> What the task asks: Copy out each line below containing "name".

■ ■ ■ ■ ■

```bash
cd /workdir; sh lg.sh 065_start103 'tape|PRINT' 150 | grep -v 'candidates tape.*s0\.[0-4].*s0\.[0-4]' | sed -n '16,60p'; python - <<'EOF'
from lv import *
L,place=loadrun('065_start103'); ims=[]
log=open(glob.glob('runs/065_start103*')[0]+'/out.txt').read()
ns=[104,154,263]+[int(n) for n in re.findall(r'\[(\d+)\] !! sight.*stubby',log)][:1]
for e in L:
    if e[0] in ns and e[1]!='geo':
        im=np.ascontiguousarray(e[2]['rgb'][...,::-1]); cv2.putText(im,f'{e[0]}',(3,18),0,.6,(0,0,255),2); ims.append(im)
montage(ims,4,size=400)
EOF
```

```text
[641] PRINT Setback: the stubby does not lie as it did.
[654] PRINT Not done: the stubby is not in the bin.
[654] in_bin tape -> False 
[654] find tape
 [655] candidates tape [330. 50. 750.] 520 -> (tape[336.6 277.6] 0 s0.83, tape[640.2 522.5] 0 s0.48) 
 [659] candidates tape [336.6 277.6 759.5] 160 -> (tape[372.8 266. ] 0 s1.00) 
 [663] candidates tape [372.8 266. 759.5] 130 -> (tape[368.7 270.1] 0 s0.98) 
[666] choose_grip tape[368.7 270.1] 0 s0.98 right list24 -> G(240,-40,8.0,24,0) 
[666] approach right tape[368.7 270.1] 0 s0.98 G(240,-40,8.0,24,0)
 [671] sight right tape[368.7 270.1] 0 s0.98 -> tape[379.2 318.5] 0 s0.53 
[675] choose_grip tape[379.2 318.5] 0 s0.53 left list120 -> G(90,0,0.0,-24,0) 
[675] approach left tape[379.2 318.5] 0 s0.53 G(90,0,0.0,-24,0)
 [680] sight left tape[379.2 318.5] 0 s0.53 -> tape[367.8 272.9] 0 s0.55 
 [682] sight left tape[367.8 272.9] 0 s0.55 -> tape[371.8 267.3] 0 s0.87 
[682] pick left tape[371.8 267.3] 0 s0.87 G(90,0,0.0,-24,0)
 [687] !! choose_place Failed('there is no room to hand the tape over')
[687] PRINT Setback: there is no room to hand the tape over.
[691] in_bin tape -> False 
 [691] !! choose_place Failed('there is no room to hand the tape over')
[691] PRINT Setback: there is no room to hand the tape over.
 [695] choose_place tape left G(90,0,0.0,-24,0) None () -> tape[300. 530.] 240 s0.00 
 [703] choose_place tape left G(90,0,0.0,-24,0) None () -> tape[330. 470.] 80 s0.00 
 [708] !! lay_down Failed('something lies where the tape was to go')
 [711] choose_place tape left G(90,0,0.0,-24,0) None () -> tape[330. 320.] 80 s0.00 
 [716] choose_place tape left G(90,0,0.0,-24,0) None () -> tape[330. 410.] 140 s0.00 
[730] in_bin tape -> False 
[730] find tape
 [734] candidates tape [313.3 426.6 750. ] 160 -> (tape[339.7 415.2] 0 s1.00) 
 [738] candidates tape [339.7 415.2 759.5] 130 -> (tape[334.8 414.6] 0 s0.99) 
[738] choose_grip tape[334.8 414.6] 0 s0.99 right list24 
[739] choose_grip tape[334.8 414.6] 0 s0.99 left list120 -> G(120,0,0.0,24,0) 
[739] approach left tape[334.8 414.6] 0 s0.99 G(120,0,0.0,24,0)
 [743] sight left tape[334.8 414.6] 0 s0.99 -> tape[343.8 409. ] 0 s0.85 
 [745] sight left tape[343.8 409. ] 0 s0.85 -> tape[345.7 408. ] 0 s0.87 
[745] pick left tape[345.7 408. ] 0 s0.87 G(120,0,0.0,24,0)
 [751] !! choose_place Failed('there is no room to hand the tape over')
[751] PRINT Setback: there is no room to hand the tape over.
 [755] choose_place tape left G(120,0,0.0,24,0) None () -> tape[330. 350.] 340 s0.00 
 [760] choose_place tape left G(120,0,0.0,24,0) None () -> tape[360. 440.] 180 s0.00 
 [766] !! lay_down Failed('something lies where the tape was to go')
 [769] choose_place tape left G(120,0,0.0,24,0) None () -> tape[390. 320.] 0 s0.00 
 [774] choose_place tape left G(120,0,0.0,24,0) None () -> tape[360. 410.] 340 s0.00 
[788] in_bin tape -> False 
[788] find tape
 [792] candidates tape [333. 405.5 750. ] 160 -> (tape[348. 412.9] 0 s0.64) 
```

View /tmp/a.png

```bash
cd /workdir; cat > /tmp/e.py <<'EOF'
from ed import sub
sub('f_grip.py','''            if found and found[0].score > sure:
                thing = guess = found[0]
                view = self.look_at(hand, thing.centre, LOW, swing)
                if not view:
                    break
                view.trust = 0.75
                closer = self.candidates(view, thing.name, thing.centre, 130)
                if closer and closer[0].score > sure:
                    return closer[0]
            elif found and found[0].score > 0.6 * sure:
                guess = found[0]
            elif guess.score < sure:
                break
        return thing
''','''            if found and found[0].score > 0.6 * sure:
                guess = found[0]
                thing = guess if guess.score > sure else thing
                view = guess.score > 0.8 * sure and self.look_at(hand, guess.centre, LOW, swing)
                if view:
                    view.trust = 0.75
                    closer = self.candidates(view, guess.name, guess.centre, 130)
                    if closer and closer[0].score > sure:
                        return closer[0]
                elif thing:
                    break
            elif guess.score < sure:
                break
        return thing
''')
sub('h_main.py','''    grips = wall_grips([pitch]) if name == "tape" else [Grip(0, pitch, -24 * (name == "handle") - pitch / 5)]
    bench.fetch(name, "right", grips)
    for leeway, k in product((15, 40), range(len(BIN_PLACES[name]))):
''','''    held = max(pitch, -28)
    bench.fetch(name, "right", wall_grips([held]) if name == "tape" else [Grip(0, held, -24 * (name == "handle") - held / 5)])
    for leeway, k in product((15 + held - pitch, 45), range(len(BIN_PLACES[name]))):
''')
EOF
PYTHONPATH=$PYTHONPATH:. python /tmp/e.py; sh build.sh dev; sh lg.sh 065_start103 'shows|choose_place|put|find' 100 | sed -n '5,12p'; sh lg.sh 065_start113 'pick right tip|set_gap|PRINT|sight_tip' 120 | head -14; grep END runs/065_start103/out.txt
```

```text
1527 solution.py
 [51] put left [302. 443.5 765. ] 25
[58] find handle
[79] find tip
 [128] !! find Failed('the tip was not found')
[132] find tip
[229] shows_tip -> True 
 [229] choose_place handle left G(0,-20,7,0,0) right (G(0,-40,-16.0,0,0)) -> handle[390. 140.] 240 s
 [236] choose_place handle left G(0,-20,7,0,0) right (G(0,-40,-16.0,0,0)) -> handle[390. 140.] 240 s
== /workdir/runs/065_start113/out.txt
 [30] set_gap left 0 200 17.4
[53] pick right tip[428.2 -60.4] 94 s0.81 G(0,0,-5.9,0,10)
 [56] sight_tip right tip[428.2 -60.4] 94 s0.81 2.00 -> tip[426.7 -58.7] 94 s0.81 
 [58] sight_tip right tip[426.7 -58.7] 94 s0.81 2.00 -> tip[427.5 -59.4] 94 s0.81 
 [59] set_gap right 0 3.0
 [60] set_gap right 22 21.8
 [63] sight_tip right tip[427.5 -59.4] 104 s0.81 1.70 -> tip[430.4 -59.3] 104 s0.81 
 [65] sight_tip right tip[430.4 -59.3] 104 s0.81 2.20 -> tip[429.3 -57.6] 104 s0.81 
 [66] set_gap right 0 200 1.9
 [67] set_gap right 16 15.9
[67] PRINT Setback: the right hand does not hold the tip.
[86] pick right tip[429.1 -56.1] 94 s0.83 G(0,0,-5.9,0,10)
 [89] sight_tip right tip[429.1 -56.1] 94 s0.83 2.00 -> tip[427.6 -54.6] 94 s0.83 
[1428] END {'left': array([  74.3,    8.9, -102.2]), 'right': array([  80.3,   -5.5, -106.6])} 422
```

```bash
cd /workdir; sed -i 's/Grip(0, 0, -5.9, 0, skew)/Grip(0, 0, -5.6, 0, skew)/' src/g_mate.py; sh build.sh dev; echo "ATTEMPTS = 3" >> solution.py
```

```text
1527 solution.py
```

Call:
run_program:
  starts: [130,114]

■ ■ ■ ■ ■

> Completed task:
                closer = self.candidates(view, thing.name, thing.centre, 130)
                    closer = self.candidates(view, guess.name, guess.centre, 130)
sub('h_main.py','''    grips = wall_grips([pitch]) if name == "tape" else [Grip(0, pitch, -24 * (name == "handle") - pitch / 5)]
    bench.fetch(name, "right", grips)
    for leeway, k in product((15, 40), range(len(BIN_PLACES[name]))):
    bench.fetch(name, "right", wall_grips([held]) if name == "tape" else [Grip(0, held, -24 * (name == "handle") - held / 5)])
    for leeway, k in product((15 + held - pitch, 45), range(len(BIN_PLACES[name]))):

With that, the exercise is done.